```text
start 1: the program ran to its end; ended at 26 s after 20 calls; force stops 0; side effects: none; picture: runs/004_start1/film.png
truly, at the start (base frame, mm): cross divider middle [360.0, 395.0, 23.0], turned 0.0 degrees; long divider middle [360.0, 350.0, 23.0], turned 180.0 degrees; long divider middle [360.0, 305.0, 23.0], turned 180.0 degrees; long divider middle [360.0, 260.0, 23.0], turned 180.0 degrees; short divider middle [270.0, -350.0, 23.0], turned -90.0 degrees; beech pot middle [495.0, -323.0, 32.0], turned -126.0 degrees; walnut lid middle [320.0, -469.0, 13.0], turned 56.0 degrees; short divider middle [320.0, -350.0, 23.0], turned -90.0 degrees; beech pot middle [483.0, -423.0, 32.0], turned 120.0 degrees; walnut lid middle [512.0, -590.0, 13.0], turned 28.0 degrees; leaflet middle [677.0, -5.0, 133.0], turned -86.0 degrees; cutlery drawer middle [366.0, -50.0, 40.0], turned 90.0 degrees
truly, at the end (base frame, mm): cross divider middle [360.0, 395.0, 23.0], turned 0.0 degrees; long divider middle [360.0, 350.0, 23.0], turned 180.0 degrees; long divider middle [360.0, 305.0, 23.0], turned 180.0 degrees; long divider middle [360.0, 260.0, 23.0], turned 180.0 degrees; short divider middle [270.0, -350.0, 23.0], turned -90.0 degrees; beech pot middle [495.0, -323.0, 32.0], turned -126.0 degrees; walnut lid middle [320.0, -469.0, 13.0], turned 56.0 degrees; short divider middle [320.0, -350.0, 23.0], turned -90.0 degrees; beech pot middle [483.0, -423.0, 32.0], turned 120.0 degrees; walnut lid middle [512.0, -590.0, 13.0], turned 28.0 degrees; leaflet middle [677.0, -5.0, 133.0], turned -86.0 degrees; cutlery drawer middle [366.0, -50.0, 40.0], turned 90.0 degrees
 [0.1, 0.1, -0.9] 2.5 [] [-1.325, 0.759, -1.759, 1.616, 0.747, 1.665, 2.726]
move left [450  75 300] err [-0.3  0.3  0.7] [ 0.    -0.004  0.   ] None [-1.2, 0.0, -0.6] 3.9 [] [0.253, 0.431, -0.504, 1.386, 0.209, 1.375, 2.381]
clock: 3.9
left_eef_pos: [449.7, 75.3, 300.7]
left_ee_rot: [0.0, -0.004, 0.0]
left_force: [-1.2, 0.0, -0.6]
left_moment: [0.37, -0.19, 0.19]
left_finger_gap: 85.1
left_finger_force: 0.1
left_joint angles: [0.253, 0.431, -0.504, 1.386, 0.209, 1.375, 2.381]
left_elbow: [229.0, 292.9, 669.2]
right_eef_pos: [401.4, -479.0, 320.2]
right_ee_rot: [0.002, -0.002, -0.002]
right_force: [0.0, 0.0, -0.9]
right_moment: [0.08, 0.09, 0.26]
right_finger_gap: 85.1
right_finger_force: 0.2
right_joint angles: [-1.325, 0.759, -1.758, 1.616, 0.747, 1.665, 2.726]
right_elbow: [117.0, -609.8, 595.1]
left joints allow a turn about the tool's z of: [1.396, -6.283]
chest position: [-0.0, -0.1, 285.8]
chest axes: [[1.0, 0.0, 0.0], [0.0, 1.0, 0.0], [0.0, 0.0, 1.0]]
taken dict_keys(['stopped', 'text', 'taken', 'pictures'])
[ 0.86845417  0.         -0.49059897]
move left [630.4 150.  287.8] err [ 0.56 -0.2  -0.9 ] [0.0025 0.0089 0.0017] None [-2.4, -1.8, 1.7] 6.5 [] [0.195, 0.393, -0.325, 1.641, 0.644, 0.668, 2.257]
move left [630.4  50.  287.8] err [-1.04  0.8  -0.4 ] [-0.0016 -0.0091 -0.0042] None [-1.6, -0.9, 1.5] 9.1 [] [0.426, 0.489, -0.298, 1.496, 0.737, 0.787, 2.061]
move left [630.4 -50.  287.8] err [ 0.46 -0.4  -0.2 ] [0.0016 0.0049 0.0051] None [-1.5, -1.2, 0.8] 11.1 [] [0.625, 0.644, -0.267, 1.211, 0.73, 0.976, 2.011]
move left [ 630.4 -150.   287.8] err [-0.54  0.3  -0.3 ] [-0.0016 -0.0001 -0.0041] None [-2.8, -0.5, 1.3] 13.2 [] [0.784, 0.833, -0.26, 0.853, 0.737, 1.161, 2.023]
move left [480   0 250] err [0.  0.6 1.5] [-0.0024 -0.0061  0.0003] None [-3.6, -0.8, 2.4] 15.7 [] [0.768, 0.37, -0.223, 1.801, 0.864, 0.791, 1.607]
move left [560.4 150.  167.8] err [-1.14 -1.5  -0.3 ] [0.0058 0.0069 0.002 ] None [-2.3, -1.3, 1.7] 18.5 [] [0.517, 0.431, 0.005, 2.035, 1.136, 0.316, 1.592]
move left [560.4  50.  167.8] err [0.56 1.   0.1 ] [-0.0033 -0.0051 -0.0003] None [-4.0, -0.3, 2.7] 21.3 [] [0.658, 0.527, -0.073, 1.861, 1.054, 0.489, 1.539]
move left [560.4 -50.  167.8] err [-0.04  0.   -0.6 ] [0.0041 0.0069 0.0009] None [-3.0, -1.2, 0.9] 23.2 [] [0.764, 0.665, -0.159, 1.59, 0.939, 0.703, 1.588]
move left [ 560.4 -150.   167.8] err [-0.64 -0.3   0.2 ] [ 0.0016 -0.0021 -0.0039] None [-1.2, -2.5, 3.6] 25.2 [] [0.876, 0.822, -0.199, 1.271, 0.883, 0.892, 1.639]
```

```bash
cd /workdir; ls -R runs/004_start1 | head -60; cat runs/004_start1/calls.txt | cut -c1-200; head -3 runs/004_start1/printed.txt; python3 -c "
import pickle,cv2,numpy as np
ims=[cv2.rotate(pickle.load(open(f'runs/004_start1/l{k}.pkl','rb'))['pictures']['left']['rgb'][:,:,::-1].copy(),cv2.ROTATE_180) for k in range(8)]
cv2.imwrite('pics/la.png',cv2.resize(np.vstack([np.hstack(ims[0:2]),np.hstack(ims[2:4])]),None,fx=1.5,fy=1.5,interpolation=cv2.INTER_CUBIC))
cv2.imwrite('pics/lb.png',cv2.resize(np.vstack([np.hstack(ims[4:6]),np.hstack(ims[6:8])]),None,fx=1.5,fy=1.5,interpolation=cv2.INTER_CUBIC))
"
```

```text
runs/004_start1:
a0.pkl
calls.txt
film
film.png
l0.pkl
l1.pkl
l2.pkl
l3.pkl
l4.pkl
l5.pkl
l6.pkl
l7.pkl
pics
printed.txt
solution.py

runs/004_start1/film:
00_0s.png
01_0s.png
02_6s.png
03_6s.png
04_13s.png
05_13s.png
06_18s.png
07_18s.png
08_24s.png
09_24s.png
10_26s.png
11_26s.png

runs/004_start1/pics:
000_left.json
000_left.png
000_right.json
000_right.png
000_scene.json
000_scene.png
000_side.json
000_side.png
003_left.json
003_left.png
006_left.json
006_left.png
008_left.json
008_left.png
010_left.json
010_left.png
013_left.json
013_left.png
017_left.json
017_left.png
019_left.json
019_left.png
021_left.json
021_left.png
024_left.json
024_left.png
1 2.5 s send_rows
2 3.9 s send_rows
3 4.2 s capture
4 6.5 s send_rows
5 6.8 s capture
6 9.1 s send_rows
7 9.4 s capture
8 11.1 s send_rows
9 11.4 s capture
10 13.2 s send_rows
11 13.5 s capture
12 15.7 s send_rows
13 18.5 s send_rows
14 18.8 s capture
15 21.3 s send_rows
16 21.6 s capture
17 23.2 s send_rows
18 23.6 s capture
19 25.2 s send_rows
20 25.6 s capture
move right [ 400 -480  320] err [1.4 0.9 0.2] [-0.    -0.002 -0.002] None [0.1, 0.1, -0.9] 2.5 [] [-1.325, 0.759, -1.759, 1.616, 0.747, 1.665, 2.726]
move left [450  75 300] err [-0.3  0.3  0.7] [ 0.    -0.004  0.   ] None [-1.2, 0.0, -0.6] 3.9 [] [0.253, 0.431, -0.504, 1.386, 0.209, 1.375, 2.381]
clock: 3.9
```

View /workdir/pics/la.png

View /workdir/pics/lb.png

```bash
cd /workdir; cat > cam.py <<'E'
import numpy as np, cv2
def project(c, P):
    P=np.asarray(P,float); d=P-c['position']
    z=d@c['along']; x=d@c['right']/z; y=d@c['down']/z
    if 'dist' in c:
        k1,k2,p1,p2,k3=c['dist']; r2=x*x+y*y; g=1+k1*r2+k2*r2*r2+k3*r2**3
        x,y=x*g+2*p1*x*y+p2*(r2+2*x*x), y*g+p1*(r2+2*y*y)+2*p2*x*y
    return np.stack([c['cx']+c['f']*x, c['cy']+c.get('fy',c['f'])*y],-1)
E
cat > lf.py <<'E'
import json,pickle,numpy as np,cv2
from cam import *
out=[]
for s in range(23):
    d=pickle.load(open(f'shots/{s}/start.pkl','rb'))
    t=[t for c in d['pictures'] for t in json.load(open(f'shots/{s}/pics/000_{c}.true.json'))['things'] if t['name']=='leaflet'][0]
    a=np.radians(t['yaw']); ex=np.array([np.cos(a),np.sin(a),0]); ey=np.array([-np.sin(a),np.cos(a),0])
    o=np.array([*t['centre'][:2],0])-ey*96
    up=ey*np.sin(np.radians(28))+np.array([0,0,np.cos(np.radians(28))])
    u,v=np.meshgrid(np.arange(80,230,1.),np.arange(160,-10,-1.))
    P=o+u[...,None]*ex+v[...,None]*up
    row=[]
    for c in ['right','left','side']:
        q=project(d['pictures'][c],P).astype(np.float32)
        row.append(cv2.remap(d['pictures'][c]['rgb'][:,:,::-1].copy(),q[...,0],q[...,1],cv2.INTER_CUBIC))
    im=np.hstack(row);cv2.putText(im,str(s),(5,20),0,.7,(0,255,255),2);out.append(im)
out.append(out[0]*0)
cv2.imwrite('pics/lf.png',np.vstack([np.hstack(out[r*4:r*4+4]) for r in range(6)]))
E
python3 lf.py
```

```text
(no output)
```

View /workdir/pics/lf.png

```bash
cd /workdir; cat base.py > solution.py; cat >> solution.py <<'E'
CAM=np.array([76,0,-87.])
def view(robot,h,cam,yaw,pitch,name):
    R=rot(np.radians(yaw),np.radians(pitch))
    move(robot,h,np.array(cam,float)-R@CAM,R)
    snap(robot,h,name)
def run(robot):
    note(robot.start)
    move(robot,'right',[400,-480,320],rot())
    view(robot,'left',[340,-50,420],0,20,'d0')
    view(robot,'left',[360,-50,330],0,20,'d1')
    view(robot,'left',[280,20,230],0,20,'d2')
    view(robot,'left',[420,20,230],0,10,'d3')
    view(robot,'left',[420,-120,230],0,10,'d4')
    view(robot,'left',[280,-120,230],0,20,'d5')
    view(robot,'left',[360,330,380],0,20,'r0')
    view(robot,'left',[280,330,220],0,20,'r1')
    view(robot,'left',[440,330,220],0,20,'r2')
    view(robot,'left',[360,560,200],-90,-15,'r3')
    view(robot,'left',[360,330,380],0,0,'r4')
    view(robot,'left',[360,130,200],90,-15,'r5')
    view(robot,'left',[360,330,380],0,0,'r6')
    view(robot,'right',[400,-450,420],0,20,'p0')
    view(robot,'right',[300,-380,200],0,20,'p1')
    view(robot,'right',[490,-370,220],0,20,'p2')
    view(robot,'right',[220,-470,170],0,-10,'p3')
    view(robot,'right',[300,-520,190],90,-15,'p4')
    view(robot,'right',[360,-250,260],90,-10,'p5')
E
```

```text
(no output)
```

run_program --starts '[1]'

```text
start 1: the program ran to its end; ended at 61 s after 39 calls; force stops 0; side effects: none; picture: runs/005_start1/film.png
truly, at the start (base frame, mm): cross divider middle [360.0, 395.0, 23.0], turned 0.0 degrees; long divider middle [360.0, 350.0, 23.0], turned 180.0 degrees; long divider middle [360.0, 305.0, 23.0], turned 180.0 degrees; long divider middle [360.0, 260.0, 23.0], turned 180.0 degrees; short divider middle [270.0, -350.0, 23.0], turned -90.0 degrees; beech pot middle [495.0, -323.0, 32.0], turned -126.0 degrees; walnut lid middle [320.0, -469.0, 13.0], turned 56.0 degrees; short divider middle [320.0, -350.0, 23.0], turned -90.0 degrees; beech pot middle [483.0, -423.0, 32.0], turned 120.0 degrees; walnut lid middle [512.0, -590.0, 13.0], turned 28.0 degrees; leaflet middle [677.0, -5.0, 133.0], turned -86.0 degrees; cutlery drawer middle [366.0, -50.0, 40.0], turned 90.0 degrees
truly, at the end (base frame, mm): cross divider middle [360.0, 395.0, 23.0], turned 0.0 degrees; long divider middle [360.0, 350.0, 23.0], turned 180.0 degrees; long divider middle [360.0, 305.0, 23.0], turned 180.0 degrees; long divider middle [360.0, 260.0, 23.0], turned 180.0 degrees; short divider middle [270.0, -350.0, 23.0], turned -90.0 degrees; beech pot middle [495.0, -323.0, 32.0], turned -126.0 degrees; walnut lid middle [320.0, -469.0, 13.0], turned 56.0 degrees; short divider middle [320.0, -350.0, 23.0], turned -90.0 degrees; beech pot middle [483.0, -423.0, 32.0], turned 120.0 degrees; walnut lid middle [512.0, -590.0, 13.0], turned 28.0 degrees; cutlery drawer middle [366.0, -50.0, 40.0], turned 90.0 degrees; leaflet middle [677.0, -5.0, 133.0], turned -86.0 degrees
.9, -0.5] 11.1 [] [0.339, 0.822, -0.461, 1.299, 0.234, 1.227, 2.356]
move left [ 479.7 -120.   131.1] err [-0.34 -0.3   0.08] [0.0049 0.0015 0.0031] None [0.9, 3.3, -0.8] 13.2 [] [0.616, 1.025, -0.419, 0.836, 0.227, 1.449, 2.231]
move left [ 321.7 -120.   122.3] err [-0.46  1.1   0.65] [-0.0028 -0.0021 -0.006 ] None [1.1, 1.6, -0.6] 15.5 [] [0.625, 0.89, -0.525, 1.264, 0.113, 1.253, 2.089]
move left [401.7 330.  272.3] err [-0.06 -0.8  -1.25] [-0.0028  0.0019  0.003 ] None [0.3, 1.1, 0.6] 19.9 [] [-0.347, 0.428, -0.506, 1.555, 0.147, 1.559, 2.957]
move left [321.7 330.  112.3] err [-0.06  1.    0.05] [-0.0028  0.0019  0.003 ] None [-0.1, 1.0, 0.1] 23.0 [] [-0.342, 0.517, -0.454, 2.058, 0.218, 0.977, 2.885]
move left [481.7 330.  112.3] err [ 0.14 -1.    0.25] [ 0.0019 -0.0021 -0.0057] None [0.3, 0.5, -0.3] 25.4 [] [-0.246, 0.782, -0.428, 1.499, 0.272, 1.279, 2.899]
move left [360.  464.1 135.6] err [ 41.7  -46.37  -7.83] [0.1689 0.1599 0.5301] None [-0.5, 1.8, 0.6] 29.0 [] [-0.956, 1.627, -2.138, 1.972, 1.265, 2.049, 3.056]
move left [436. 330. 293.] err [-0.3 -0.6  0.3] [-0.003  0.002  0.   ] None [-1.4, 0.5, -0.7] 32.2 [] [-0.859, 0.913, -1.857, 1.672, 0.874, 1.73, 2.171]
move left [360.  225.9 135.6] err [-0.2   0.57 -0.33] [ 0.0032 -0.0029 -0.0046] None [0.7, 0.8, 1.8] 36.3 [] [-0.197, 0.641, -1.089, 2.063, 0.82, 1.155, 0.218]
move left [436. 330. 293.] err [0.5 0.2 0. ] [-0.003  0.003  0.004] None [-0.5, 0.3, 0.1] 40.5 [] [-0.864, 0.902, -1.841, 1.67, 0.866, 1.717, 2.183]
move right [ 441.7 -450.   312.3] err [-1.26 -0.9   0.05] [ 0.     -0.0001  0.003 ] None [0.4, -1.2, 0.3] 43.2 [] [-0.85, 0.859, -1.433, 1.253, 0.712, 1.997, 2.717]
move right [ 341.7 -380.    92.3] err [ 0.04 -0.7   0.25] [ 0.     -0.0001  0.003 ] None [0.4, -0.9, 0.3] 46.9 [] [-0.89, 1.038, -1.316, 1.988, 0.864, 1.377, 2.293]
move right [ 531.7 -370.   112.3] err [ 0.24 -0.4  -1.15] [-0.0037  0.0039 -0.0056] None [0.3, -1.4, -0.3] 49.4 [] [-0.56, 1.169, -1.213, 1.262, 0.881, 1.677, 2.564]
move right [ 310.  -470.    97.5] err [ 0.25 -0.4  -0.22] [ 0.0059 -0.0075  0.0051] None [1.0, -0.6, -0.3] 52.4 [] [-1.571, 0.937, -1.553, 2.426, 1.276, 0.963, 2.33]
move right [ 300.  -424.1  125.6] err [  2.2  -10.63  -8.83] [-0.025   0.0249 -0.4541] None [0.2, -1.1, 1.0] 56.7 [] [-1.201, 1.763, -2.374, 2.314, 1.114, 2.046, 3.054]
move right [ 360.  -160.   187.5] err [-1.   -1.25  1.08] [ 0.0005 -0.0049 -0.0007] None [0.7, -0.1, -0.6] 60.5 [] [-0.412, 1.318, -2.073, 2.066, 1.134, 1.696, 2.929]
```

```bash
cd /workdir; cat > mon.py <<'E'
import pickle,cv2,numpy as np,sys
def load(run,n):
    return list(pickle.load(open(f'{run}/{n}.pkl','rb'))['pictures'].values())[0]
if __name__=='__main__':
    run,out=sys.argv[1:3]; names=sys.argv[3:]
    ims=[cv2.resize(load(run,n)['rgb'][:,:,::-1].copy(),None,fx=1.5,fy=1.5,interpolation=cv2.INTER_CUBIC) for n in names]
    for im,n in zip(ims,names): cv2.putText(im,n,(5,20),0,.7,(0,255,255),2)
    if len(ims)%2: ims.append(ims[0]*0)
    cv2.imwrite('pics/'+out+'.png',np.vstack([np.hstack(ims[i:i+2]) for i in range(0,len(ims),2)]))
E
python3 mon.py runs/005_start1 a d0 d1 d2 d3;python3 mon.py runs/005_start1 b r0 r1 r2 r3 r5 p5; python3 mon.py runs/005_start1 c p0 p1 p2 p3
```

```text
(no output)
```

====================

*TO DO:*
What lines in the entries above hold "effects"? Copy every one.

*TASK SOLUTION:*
start 1: the program ran to its end; ended at 26 s after 20 calls; force stops 0; side effects: none; picture: runs/004_start1/film.png
start 1: the program ran to its end; ended at 61 s after 39 calls; force stops 0; side effects: none; picture: runs/005_start1/film.png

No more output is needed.